Understanding Stocks

Stock is simply a portion of a company. By owning stock, you are a shareholder. Stocks are bought and sold on stock exchanges, such as the New York Stock Exchange, NASDAQ, and the American Stock Exchange. If a stock isn't sold on a big exchange, then it's sold "over-the-counter" and is considerably less secure and less scrutinized.

Usually stock is issued to raise money for a variety of reasons: expansion, developing new products, to pay off debt and acquiring other companies. When a company issues stock for the first time, it is called an initial public offering or IPO. An IPO is underwritten by an investment banker that decides what the stock is worth and when it is best to issue it.

Volatility is when a stock price goes up or down. Usually, stock prices rise and fall with supply and demand. Nonetheless, there are other reasons for stock prices to fluctuate. The price will rise when everyone wants the stock and is buying it, however mass sales will also drive a price in the negative direction. Prices will drop when a particular industry takes a fall, when the economy has a general downturn, when the company management is failing, or when there is too much debt. Professional analysts and investment bankers who issue buy/sell/hold ratings also affect the price.

Smart investors like you will faithfully research their possibilities. You will be investing for the long-term, therefore short-term price dips or panics will not affect your investing strategy. The old adage, "buy low, sell high", works beautifully in most cases for long-term investors. Just remember, the stock market has returned on average 11% over the last century and that includes the Great Depression and various wars.

Common and preferred stock nametags relate to the prospects the stock has. Common stock is ownership in a company that may or may not pay dividends, which are paid after the preferred stock dividends are paid, and has no performance guarantees. Preferred stock is ownership with a reduced risk since the stock itself costs more than common stock. Preferred stock has a set amount for dividends, which is not increased when the stock price increases, and increases in value much more slowly than common stock. The upside to preferred stock is that you stand a greater chance of getting your money back if a bankruptcy occurs.

Stock is also classified by its forecasted performance: growth and value. Growth stock yields higher profits for higher prices, generally does not pay dividends, and is severely affected by short-term market fluctuations. Growth companies do not pay dividends since they are establishments looking towards expansion and usually re-invest profits. The stock is risky since it is highly reactive to market fluctuations and world news. Value stock is less expensive since it anticipates a turnaround and higher prices in the future. The downside to value stock is that it may never reach its potential.

Once again, you playing the part of the smart investor will diversify your portfolio with a mix of both stocks in your portfolio. Mom's old saying, "variety is the spice of life", sure comes true with investing as it has in almost all of life's nooks and crannies!

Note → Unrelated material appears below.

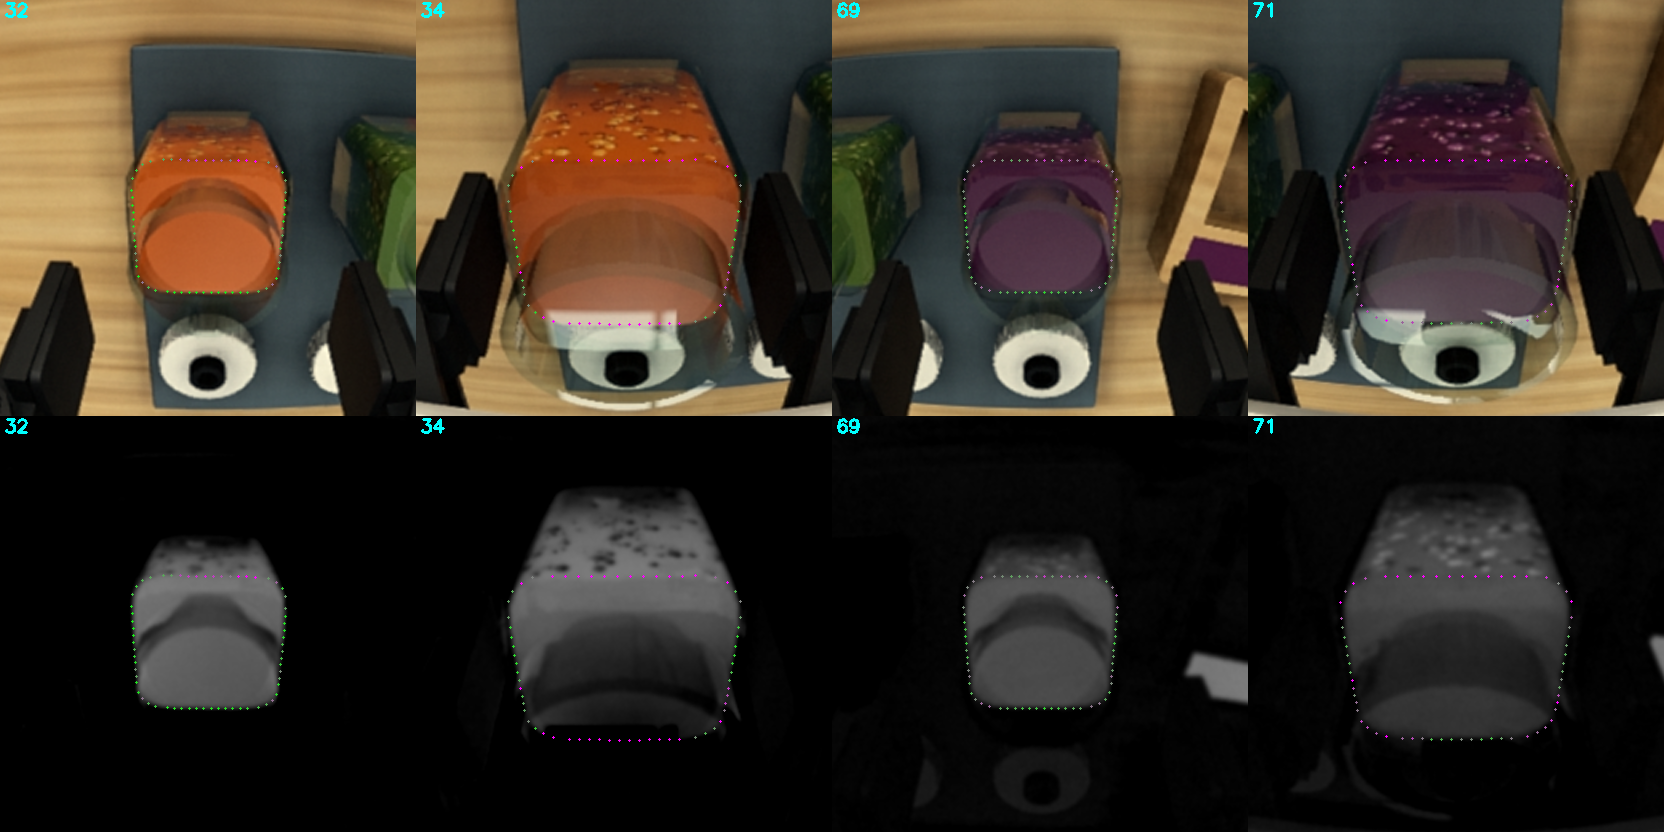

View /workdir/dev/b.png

So, how does one pick companies to invest in? First, you should identify companies you know about, businesses you patronize, and companies related to your own interests. Then you should watch them for awhile. Check out Standard & Poor's Personal Wealth website (www.personalwealth.com), the ValueLine on-line newsletter (www.valueline.com), and stock analysis reports such as 10Qs, an annual report that companies are required to file (www.freeedgar.com). Definitely, compare your chosen company with at least two of its competitors.

Then go deeper and study their annual earnings versus their sales. Look at their P/E (price-to-earnings) ratio, their P/B (price-to-book value) ratio, their price-to-growth flow ratio and last but not least their PEG ratio. The P/E ratio tells how much an investor is willing to pay for $1 of earnings. A low number is good for the P/B ratio since it relates the company's assets minus their liabilities. The price-to-growth flow ratio helps to measure fast-growing industries, such as the technological industry today. The PEG ratio looks at the expected earnings growth; below a 1.5 is good.